For more balanced recommendations, try KidsHealth.org or the CDC (which, although recommending separate sleeping, provides sensible guidelines for parents who co-sleep.)

(Thanks, Julie, for catching my typos!)

WaPo goes deep on Reading First: "This program bashing is best done..under the...radar."

Nice reporting on the widening troubles at the Department of Ed, where their "Reading First" program looks more and more like "campaign donors first," in a billion-dollar boondoggle contravening the stated aim of the program to base itself on scientific research.

Via the Washington Post
"In fact, the vast majority of the 4,800 Reading First schools have now adopted one of the five or six top-selling commercial textbooks, even though none of them has been evaluated in a peer-reviewed study against a control group. Most of the schools also use the same assessment program, the same instructional model, and one of three training programs developed by Reading First insiders -- with little research backing."

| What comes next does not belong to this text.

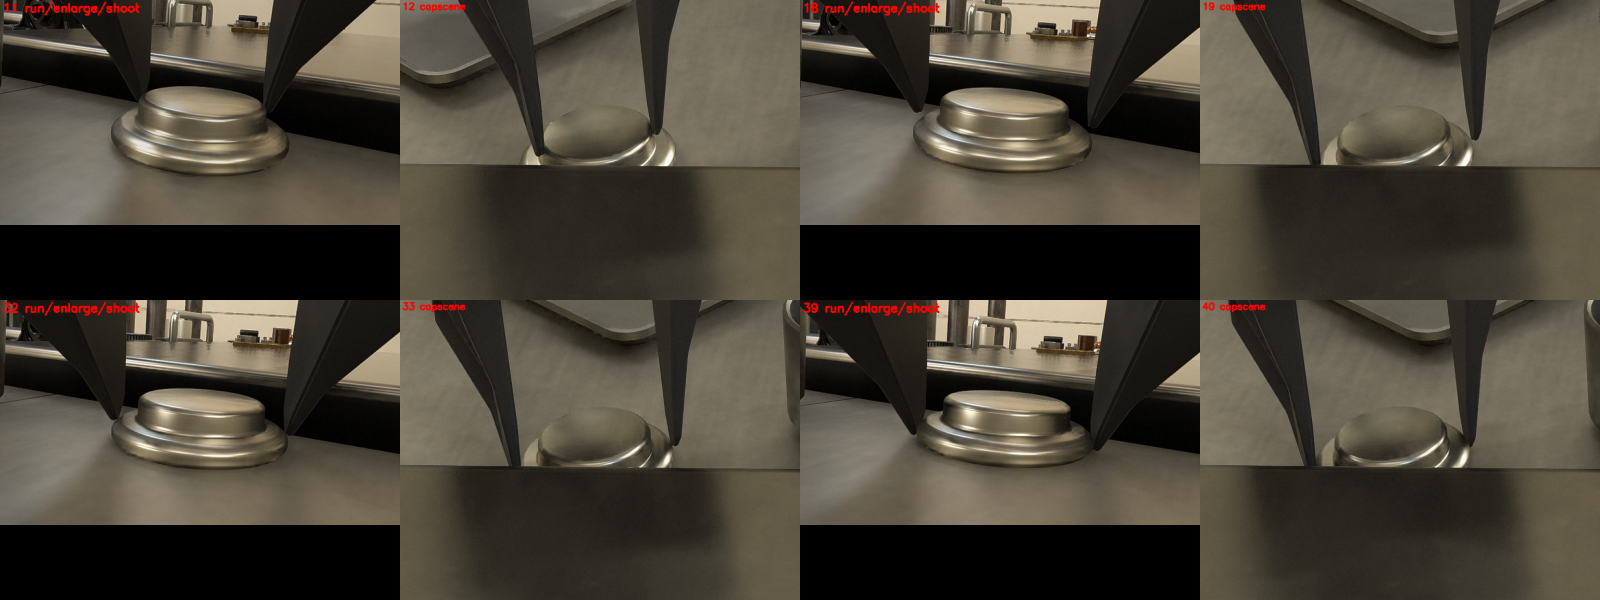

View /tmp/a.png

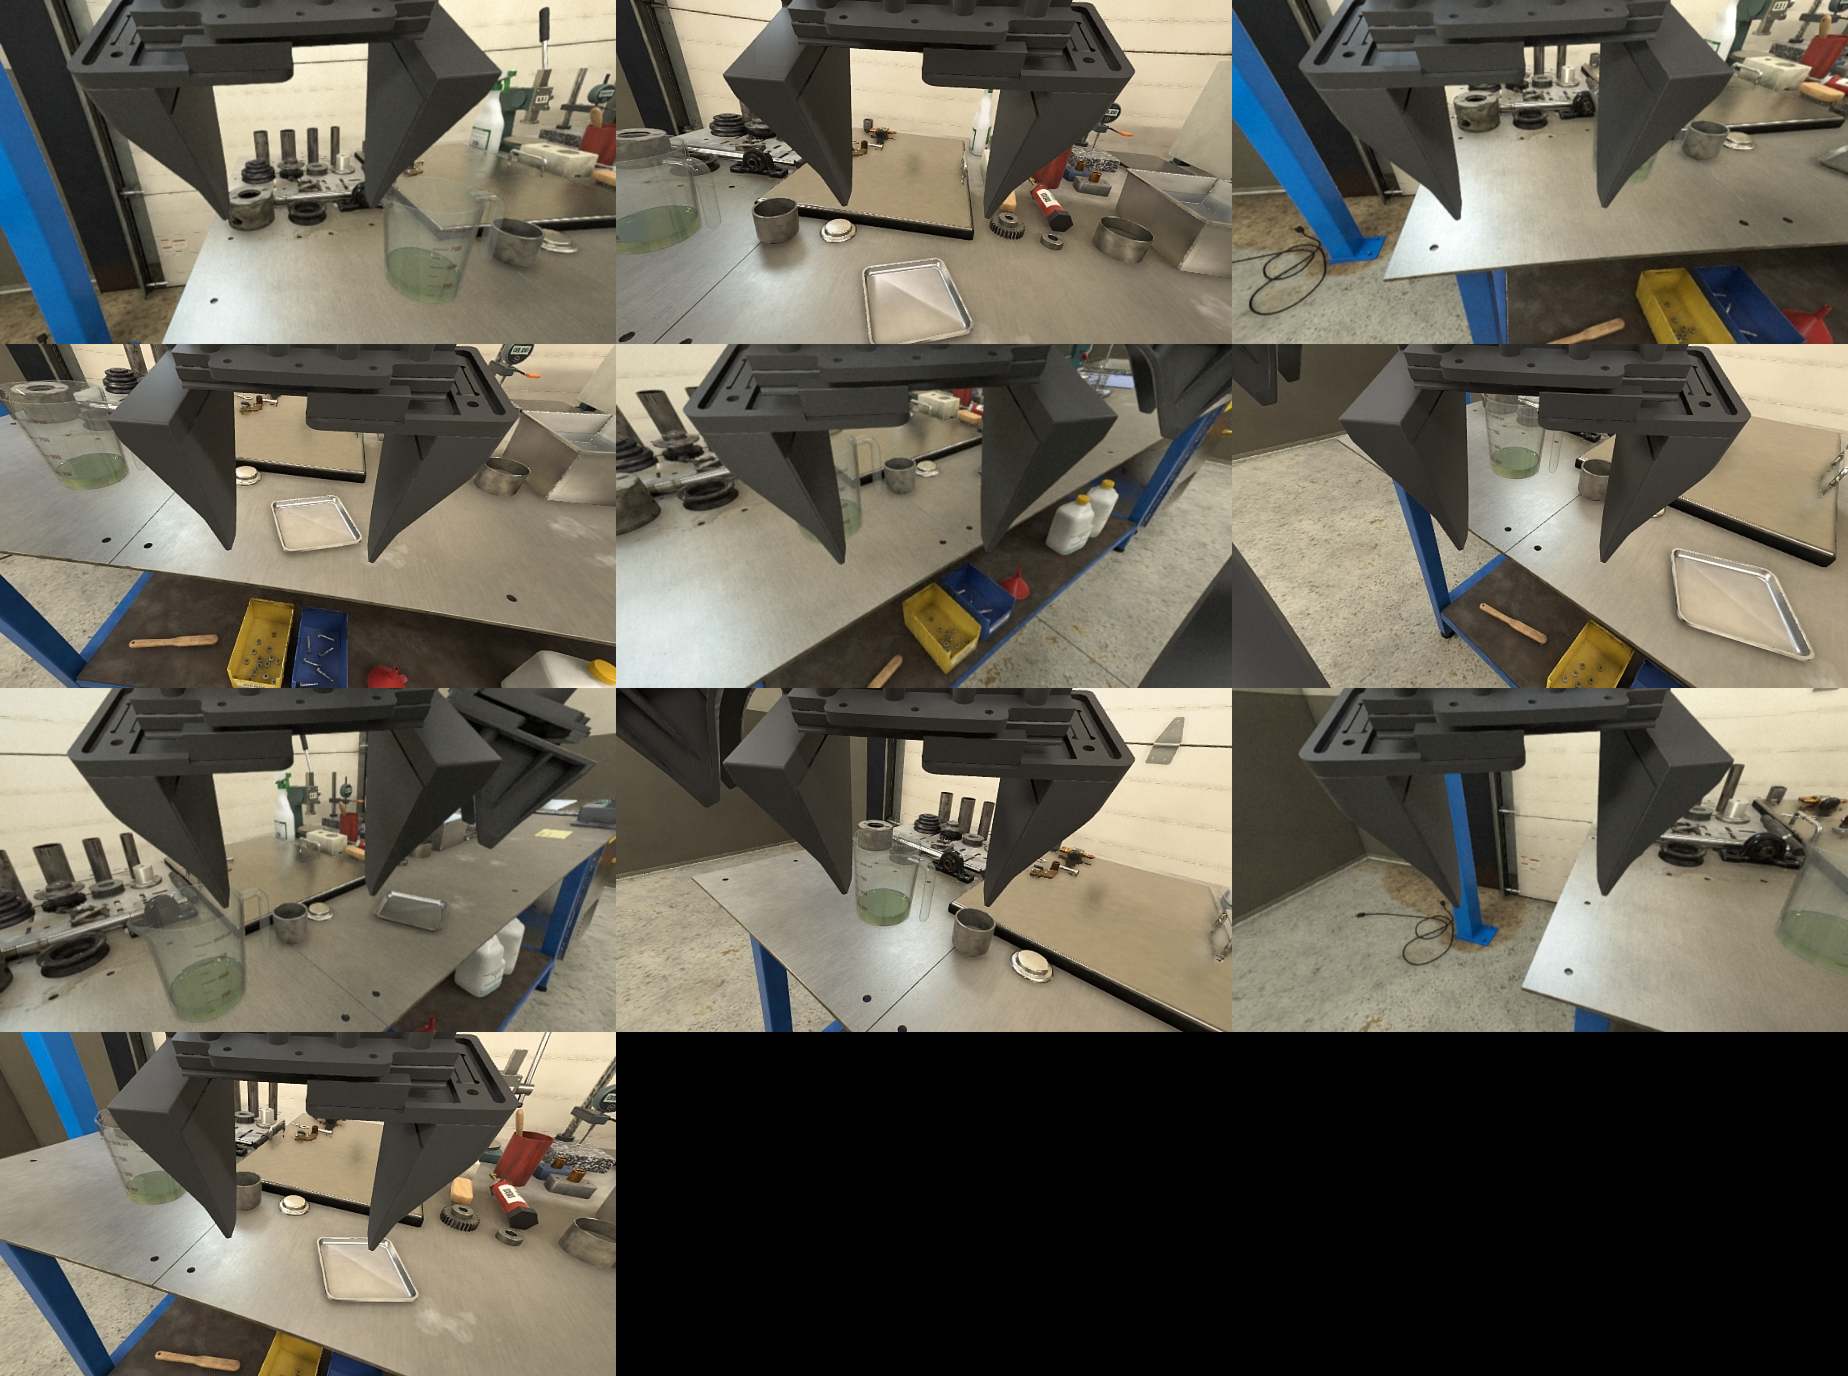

The (now resigned) program director, Chris Doherty, crows about strong-arming states into using his pet materials. "This program bashing is best done off or under the major radar screens."

Yeah, now that's just the kind of openness and concern for children that the Bush administration brought to Washington.

My frightening-writerly 6-year-old

Jack and I were playing that I was his household robot, and like most media sf scenarios, I went into "tickle" mode and couldn't be stopped. "I pressed your off switch," he yelled.

"Negative," I replied in my robot voice. "I cannot be shut off. I am using my secret power supply, an energy crystal that fell to earth, presumably in a meteorite."

"Dad," Jack said scornfully, "We got rid of that energy crystal in the middle of season three."